Following your North Star

“As the human mind ascends in divine consciousness the gap between subject and object begins to vanish and the oneness of life emerges.” — Sydney Banks

Here’s the kicker. We assume that the better the world out there, the more our lives will be enriched.

And so we run and run to find our elusive nirvana, but it never materialises.

Oh sure, there are some highs along the way — a few personal dreams realised — but we never find that one thing to light up our souls.

In the end we die: spiritually, emotionally and psychologically. (Is it any wonder we’re such a miserable lot?)

Imagine a world though where instead of being told to find ourselves in paid work, we’re told to follow our true calling come hell or high water.

Imagine it.

It’s much harder than you think.

For a start, many of us wouldn’t even know where to begin because we’ve subsumed any attempt to exorcise our true-self ghosts on the altar of busyness. You know, the ‘doing it, doing it, doing it’ methodology that has so come to define us.

Stop.

And focus.

Before you leap from one job to another in pursuit of something with higher purpose, surely the question you need to posit is “Who am I?”. If you don’t, how will you know if option ‘A’ — i.e. paid work — should be jettisoned in favour of doing something that is authentically you?

At this stage, you might look back on your life and recall a few moments of bliss where you did something because you loved it — e.g. singing, dancing, writing or reading poetry — and what will arise is the obvious but slightly dull question, “How can I make a living out of something I love?”. I might ask the equally glib question, “Have you even tried?”. But it’s true. I’ve lost count of the number of people I’ve met who wax lyrical about something that lies buried deep in their soul and when you ask why they’re not pursuing this, even if not in a vocational setting, they’re hard pressed to respond, let alone come up with a cogent answer.

In my case, as I’ve explained before, I had no choice. But looking back, even if I hadn’t been hospitalised and woken from my narcissistic torpor, I’m quite sure the halo would have slipped and I’d have jumped from the metronomic tedium of billing into something that allowed me the freedom to serve a higher purpose.

In saying this, I’m not suggesting I’m somehow different from you or live apart from the system. I’m not and I don’t. Indeed, even now, I’m still wrestling with how to find meaning in my work — both paid and the stuff I do for the pure hell of it. But at least I’m trying.

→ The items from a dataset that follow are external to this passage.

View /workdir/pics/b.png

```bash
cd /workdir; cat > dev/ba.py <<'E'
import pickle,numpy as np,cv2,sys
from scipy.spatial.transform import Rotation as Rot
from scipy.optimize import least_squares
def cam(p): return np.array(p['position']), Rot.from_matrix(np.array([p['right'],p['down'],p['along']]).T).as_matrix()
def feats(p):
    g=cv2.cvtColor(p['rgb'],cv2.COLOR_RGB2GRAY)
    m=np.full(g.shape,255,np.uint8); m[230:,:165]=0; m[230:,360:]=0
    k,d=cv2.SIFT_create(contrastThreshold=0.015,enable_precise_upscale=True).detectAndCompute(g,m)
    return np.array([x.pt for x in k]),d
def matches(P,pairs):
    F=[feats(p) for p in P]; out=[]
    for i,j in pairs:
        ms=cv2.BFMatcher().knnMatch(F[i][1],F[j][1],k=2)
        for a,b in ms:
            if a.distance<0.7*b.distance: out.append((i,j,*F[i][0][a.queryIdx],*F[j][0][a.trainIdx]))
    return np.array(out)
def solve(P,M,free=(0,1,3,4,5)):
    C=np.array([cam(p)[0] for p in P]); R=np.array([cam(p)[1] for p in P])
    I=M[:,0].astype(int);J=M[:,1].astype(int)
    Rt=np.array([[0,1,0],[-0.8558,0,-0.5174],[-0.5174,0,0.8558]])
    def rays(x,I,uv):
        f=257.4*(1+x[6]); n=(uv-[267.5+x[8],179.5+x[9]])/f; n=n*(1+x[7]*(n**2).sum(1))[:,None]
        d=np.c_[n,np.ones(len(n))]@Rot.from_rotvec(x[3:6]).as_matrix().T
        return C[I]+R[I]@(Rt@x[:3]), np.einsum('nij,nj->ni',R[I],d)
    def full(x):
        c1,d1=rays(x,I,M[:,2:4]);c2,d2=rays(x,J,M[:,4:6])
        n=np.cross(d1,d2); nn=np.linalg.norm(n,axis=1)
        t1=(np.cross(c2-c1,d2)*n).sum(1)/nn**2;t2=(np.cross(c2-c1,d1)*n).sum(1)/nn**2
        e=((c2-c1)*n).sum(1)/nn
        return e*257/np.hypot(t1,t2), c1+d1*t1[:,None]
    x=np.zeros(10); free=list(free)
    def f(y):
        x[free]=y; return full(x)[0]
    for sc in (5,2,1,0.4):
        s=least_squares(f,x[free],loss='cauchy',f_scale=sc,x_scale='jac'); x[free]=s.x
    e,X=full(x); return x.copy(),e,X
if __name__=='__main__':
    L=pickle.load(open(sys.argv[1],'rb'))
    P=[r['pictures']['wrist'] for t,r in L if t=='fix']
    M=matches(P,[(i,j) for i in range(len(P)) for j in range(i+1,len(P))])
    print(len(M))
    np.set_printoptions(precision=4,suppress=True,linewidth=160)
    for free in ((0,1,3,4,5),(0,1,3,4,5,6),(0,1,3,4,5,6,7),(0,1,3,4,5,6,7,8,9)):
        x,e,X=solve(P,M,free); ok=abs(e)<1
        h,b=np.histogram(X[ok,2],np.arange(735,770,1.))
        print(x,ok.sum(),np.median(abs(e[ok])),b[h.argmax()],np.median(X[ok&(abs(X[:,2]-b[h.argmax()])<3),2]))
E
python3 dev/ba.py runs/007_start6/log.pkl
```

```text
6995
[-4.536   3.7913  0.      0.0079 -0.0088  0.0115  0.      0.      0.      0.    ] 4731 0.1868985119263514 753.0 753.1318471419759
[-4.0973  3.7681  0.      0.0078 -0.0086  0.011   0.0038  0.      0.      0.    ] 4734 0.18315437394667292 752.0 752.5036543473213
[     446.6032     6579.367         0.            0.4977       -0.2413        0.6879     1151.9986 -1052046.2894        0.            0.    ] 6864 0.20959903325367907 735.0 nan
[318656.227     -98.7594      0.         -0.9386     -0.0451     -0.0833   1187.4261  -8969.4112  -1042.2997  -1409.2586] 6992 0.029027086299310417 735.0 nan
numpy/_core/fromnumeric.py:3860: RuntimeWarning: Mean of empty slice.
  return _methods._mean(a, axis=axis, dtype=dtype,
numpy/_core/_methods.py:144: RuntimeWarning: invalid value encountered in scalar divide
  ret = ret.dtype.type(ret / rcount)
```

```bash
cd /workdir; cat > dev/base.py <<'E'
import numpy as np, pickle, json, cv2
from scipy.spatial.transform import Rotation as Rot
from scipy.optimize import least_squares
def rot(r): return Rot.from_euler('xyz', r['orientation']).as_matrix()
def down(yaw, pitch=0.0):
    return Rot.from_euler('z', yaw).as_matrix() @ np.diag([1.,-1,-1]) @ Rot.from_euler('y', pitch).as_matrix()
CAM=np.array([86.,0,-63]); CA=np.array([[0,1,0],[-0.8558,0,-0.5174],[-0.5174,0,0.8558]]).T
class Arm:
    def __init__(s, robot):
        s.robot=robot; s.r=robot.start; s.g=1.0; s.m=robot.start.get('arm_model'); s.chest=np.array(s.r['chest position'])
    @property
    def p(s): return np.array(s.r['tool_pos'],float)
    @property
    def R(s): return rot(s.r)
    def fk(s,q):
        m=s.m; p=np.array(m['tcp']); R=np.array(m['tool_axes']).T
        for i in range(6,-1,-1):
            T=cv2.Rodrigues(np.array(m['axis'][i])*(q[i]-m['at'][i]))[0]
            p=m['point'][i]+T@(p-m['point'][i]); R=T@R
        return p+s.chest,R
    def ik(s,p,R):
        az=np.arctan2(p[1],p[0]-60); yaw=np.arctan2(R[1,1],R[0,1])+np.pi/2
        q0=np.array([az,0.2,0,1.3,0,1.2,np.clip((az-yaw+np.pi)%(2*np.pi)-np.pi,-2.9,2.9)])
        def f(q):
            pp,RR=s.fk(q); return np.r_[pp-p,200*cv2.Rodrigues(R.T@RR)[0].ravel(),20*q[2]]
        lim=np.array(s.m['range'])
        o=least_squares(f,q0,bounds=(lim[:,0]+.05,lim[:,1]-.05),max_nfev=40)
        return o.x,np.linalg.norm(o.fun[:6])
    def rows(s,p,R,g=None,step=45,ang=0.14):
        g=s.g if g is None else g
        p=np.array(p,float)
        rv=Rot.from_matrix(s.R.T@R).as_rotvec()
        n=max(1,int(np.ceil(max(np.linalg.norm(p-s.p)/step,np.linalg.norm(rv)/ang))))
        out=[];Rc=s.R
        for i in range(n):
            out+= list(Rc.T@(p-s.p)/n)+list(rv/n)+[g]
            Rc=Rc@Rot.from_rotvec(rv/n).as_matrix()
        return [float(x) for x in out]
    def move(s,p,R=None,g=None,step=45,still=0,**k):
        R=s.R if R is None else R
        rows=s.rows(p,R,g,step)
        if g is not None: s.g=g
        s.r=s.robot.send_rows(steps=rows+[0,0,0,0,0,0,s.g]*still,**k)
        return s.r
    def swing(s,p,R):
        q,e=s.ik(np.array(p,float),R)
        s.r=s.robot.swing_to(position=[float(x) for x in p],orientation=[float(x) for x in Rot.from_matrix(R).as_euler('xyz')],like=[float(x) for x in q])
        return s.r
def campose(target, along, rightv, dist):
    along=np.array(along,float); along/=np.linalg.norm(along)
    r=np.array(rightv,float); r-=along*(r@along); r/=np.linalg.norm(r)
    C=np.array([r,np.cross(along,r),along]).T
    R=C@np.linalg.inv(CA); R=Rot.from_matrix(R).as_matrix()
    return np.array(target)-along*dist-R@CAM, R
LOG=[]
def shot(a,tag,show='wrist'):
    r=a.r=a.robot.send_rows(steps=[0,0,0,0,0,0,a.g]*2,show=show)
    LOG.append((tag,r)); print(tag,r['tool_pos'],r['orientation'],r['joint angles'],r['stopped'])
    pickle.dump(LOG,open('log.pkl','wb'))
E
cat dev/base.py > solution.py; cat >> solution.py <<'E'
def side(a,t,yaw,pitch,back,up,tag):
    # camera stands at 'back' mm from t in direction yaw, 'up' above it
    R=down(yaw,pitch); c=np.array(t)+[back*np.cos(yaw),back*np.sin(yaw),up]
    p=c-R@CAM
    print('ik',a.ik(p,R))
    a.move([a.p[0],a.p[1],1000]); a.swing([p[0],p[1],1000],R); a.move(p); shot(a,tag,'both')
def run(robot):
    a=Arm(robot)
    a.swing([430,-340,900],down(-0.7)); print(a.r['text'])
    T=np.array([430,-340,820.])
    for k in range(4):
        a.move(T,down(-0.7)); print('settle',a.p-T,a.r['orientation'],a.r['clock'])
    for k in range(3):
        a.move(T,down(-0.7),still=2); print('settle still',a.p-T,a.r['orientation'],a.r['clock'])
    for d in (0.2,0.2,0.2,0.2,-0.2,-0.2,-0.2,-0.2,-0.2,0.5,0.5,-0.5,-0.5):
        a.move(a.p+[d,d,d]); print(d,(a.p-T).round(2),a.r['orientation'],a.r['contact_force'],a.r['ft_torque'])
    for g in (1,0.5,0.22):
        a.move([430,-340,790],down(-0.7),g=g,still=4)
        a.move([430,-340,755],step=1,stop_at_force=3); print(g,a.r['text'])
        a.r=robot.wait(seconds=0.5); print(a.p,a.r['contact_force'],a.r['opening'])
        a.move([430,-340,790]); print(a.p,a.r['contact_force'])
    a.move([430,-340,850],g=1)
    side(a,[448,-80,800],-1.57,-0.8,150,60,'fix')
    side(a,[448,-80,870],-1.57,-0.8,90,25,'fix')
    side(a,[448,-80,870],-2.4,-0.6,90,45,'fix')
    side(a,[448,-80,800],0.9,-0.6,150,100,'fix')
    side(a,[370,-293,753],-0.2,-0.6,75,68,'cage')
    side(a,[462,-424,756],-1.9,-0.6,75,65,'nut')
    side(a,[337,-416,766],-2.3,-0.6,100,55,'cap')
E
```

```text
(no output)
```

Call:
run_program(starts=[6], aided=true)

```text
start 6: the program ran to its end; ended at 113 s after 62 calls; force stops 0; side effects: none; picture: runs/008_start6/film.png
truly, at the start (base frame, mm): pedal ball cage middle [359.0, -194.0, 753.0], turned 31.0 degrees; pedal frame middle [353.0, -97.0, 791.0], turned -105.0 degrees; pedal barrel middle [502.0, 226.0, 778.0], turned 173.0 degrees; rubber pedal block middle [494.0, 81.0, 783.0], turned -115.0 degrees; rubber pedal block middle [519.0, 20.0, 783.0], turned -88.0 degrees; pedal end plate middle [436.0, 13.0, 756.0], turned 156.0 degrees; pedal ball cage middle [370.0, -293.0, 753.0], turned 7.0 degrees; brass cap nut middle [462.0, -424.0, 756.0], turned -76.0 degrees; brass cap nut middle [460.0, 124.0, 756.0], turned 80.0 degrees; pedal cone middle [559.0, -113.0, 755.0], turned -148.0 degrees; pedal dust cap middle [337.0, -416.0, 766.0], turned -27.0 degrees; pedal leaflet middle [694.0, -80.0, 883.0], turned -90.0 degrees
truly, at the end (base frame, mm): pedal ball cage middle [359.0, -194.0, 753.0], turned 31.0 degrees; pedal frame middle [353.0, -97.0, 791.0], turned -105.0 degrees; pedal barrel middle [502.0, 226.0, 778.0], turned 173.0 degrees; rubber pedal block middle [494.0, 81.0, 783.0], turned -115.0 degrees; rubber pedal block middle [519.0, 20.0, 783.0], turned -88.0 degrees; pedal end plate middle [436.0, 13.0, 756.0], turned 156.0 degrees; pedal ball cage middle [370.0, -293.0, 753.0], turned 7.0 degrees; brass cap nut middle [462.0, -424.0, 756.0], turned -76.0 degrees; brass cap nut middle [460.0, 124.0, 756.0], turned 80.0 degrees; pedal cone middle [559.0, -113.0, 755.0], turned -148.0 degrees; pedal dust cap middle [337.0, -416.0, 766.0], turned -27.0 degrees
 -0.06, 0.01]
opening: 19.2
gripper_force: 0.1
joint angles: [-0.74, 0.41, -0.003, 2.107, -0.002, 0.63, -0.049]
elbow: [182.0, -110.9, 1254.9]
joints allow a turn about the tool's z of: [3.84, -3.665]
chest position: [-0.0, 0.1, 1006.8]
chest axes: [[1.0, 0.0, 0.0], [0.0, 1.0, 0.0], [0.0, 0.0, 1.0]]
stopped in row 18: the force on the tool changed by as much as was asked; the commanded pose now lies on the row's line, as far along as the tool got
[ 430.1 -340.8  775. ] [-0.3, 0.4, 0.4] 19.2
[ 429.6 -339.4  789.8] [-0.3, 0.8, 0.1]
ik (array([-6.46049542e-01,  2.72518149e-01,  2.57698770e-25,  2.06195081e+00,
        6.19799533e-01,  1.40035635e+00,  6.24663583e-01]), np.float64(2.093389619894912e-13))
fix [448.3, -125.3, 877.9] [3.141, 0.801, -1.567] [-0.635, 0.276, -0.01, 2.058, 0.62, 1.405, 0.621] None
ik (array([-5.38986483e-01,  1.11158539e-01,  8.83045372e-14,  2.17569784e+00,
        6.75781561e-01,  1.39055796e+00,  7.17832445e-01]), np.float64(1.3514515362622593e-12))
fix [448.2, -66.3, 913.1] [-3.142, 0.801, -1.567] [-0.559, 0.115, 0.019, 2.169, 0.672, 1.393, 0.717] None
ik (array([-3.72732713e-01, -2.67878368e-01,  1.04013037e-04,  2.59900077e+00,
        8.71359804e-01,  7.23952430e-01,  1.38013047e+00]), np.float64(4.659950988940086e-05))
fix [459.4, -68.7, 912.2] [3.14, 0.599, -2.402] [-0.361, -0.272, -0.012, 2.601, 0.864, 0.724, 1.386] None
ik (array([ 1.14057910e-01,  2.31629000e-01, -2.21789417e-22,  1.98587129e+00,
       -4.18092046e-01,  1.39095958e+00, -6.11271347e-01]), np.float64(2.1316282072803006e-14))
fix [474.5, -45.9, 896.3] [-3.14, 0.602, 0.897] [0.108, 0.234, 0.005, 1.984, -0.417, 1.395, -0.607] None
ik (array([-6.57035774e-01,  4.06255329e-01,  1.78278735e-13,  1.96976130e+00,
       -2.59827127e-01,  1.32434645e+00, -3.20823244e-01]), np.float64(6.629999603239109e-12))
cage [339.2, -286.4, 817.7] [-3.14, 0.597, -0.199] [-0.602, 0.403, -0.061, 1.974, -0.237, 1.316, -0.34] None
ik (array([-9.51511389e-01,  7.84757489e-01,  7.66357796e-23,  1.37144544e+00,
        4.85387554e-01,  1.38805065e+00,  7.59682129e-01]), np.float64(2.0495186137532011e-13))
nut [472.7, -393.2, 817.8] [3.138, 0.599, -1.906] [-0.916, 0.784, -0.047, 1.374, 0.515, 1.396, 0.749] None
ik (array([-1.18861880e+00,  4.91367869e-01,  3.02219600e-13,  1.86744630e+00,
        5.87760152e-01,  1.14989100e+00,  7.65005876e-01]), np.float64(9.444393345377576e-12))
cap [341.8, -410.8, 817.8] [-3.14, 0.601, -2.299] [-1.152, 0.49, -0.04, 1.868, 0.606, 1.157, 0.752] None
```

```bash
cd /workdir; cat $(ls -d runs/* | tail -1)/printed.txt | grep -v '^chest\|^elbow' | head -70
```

I appreciate we’re all different, and, as my wife constantly tells me, “Perhaps people are happy”, but the way I see it if we’re not growing emotionally and spiritually we’re dying (or perhaps we’re already dead!). If you need a metaphor to describe the experience, it feels much like climbing a mountain but not to reach the summit but to know in the daily grind, you’ll come to know and discover more about yourself than you ever will in putting up a series of faux goals to constantly knock down.

My parting shot is simple. Even if you’ve not yet had your epiphany moment, don’t think it won’t ever happen. But if you don’t try, you’ll only have yourself to blame.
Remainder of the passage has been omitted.